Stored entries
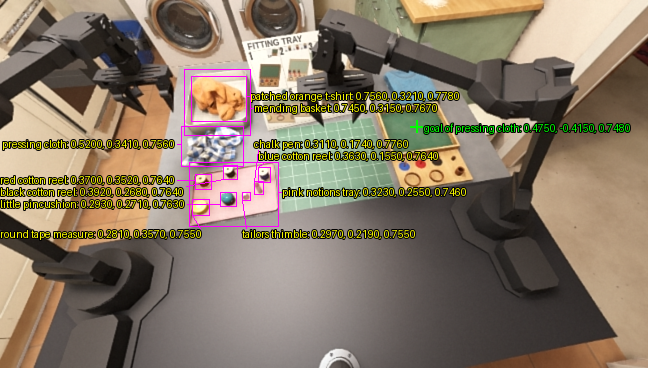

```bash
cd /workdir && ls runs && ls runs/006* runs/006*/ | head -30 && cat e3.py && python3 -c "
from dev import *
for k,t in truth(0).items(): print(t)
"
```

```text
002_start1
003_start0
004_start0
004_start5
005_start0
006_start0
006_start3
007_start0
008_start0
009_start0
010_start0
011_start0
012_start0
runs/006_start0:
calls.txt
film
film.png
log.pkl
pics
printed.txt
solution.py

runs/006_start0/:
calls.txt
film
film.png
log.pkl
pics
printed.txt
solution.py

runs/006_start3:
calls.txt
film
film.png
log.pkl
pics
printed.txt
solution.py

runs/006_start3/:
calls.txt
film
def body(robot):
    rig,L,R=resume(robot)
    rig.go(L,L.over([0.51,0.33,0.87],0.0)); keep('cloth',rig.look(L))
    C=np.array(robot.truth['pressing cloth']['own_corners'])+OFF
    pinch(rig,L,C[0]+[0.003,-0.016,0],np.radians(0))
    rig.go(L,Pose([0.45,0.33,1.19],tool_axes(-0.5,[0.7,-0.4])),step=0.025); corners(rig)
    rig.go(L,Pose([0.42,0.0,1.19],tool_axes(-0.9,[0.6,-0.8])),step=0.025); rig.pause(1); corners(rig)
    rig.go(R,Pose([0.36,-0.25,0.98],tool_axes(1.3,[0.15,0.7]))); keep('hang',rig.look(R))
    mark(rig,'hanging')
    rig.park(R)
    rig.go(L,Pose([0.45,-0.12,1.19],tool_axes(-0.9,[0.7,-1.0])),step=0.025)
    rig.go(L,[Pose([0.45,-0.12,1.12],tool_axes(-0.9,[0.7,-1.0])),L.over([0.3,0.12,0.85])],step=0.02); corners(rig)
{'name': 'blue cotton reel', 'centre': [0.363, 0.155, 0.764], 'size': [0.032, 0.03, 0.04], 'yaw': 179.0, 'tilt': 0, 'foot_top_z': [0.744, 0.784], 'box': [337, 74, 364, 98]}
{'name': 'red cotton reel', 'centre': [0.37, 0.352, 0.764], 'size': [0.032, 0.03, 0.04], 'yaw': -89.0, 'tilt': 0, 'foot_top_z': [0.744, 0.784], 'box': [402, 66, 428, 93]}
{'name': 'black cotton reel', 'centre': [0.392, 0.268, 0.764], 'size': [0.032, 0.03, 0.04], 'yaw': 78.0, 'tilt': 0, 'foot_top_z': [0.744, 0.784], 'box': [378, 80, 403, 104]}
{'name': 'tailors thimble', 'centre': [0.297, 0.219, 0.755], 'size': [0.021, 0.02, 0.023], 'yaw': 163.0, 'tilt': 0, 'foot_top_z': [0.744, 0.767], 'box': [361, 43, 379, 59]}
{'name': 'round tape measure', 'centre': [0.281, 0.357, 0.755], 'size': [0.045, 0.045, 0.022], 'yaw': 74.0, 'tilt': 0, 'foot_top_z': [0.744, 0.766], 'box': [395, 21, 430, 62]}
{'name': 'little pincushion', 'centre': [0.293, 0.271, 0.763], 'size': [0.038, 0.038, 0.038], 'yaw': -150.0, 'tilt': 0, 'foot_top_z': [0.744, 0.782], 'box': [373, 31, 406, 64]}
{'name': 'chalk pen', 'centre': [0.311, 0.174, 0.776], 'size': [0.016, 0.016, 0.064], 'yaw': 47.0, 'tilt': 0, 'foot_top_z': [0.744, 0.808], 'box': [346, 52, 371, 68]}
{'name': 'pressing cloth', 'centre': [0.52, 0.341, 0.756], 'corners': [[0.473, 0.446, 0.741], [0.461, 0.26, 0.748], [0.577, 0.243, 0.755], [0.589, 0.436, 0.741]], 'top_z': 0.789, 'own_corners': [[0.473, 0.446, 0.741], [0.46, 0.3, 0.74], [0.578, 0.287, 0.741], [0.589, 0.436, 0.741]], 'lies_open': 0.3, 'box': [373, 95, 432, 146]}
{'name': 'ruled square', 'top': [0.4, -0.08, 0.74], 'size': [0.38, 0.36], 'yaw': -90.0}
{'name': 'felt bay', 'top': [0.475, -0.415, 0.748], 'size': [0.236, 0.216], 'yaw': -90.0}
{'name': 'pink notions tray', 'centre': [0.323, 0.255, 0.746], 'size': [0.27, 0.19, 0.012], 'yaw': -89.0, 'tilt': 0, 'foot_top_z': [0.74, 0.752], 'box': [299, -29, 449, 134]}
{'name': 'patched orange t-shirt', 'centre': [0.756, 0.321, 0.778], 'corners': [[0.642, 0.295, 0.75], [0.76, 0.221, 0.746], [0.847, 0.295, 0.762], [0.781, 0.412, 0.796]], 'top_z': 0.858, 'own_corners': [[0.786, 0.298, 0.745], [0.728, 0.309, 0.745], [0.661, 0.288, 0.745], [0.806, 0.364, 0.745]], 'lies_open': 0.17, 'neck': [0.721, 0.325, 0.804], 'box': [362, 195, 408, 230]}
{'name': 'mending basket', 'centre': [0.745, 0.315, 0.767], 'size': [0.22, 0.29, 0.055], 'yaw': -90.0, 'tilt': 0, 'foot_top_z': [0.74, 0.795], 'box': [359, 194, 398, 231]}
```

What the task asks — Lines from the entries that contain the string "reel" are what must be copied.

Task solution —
{'name': 'blue cotton reel', 'centre': [0.363, 0.155, 0.764], 'size': [0.032, 0.03, 0.04], 'yaw': 179.0, 'tilt': 0, 'foot_top_z': [0.744, 0.784], 'box': [337, 74, 364, 98]}
{'name': 'red cotton reel', 'centre': [0.37, 0.352, 0.764], 'size': [0.032, 0.03, 0.04], 'yaw': -89.0, 'tilt': 0, 'foot_top_z': [0.744, 0.784], 'box': [402, 66, 428, 93]}
{'name': 'black cotton reel', 'centre': [0.392, 0.268, 0.764], 'size': [0.032, 0.03, 0.04], 'yaw': 78.0, 'tilt': 0, 'foot_top_z': [0.744, 0.784], 'box': [378, 80, 403, 104]}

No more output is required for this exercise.